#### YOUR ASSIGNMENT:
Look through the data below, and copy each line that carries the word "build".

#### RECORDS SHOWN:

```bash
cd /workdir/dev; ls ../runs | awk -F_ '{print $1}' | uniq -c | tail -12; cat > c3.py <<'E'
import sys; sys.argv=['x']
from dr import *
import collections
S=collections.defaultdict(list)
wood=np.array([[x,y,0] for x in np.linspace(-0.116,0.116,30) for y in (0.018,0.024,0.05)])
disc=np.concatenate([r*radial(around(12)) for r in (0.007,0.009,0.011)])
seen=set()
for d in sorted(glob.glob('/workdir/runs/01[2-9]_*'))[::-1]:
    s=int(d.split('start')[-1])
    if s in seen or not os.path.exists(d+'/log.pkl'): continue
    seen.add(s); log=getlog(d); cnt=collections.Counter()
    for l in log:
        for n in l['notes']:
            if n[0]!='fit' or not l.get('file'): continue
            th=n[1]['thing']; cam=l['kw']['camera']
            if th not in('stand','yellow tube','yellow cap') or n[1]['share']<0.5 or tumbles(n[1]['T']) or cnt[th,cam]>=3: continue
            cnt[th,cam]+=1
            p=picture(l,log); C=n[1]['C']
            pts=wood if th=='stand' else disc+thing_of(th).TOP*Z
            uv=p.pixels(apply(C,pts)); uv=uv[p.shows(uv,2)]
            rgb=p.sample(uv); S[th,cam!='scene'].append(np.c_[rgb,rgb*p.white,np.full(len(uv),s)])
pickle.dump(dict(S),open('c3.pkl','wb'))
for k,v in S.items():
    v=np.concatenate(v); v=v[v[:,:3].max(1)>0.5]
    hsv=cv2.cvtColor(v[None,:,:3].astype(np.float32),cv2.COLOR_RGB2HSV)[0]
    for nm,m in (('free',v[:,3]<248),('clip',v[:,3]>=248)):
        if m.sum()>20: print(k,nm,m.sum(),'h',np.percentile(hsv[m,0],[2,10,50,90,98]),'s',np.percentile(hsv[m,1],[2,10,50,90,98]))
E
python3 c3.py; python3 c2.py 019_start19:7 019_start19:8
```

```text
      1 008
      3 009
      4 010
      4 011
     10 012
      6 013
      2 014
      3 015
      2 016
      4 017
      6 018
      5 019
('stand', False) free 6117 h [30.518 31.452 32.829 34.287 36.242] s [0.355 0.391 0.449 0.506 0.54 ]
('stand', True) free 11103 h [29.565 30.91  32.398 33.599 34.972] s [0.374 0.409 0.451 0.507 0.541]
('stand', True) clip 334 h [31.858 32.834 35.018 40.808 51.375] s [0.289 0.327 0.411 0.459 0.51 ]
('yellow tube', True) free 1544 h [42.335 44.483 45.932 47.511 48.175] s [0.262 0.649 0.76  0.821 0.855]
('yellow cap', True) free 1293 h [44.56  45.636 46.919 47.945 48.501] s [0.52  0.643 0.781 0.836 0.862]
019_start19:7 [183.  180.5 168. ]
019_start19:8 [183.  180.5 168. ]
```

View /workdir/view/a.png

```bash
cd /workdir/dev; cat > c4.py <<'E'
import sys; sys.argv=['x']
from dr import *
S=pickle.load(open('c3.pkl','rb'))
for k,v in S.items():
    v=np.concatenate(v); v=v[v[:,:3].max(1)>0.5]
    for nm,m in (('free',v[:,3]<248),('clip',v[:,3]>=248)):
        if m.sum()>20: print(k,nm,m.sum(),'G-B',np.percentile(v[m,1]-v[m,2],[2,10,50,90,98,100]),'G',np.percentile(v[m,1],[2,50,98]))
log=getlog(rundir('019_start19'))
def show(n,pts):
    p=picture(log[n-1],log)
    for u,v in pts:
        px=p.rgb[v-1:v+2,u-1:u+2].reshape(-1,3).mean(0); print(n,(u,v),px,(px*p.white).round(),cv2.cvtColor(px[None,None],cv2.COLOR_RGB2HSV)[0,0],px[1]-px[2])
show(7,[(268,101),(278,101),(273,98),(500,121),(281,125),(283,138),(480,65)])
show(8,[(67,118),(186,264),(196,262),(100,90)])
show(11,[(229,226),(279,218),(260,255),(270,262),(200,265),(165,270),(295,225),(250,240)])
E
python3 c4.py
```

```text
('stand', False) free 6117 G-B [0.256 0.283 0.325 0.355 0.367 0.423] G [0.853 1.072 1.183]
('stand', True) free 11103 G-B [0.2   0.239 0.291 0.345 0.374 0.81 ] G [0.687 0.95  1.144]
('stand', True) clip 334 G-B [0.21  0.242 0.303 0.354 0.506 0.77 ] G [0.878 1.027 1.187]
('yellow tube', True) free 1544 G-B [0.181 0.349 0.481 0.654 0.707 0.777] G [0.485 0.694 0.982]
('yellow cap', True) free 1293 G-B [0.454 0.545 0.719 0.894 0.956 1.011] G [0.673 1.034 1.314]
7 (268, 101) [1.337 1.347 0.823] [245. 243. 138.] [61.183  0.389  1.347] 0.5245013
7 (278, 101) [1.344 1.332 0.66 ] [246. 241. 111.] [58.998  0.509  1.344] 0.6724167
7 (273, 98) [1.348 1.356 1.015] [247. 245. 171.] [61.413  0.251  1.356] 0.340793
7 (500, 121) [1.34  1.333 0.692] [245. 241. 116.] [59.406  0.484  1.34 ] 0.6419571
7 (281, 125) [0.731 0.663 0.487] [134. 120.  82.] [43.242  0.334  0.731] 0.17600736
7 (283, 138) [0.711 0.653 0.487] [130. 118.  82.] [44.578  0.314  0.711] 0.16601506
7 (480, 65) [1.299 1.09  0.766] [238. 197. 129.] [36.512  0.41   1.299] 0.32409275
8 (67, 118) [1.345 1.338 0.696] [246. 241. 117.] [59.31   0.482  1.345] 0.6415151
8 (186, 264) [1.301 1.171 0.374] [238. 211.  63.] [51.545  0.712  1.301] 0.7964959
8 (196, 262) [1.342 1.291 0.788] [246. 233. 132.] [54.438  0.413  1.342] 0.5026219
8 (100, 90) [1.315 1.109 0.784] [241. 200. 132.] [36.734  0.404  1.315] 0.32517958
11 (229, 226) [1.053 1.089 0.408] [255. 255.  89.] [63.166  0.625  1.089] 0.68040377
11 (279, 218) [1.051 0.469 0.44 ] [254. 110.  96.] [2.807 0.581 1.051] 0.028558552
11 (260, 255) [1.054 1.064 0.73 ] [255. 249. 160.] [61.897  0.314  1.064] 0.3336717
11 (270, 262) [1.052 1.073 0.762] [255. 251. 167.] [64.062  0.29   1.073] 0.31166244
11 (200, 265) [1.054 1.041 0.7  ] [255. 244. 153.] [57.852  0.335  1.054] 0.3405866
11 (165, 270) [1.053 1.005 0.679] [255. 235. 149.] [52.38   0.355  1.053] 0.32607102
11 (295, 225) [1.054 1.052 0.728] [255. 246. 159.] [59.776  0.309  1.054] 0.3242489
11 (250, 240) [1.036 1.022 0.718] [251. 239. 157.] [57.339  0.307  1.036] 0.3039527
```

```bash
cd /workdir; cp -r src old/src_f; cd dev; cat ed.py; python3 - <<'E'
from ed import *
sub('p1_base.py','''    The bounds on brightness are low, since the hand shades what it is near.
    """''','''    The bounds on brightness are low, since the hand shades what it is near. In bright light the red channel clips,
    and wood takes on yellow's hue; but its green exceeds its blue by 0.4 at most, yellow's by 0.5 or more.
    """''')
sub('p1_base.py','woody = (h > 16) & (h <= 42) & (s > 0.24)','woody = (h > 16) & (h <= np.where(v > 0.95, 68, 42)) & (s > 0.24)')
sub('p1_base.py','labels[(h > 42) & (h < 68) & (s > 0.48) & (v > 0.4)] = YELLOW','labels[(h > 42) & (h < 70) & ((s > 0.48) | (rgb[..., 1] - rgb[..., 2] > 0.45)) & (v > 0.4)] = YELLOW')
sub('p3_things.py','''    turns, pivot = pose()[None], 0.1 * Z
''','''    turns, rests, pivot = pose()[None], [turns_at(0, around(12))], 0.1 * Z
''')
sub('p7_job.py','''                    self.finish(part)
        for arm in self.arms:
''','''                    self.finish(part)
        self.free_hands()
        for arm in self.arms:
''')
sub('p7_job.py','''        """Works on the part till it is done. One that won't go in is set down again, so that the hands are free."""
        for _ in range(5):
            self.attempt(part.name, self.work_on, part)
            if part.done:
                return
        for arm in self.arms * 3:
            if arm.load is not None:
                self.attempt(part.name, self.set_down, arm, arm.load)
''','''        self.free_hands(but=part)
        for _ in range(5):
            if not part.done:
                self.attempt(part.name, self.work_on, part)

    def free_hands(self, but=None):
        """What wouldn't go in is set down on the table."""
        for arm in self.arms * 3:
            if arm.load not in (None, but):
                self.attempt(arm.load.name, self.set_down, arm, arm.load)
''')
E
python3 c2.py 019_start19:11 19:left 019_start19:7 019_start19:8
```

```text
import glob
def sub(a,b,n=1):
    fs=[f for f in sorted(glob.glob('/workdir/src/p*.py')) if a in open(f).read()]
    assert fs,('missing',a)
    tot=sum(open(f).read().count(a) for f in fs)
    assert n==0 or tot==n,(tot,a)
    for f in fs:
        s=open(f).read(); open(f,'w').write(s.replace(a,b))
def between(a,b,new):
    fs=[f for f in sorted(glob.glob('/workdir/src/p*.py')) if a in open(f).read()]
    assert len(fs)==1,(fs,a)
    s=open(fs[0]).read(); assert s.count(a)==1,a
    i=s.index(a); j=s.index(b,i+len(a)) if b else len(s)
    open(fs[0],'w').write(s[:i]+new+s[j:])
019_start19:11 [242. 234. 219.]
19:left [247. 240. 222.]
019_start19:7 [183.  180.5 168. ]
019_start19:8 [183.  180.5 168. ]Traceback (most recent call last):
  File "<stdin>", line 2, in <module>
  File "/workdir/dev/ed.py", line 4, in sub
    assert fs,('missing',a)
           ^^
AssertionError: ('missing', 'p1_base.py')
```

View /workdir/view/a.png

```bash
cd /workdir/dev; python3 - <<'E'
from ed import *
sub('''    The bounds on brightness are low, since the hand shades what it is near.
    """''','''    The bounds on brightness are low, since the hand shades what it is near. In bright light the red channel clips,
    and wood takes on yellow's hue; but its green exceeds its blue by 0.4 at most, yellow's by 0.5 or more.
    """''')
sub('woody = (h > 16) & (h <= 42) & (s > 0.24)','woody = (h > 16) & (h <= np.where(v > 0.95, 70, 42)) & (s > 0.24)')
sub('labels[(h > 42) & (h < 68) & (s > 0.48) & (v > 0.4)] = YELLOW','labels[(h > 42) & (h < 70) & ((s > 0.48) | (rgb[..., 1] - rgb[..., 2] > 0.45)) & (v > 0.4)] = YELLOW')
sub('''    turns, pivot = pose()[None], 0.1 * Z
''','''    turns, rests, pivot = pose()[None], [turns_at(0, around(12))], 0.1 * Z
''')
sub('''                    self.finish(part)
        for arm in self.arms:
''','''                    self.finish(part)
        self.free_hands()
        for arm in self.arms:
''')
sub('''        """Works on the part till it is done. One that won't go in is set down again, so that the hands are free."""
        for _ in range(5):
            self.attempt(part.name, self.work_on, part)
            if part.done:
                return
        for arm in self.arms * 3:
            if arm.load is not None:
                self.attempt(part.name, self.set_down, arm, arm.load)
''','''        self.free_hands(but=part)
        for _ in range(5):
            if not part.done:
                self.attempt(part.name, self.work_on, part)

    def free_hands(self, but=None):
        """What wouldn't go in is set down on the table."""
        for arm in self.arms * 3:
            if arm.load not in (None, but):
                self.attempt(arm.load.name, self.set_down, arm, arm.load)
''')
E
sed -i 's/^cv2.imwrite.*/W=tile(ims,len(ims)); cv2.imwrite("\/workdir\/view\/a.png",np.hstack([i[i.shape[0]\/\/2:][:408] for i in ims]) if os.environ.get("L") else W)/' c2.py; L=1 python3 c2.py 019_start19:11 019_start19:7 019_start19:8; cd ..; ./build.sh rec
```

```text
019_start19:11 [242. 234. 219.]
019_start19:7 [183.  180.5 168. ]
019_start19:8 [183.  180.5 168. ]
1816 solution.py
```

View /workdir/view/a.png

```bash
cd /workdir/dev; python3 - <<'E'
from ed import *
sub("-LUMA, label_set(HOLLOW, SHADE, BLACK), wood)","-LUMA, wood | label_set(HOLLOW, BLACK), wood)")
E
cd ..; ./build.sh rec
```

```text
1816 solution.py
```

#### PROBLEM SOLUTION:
sed -i 's/^cv2.imwrite.*/W=tile(ims,len(ims)); cv2.imwrite("\/workdir\/view\/a.png",np.hstack([i[i.shape[0]\/\/2:][:408] for i in ims]) if os.environ.get("L") else W)/' c2.py; L=1 python3 c2.py 019_start19:11 019_start19:7 019_start19:8; cd ..; ./build.sh rec
cd ..; ./build.sh rec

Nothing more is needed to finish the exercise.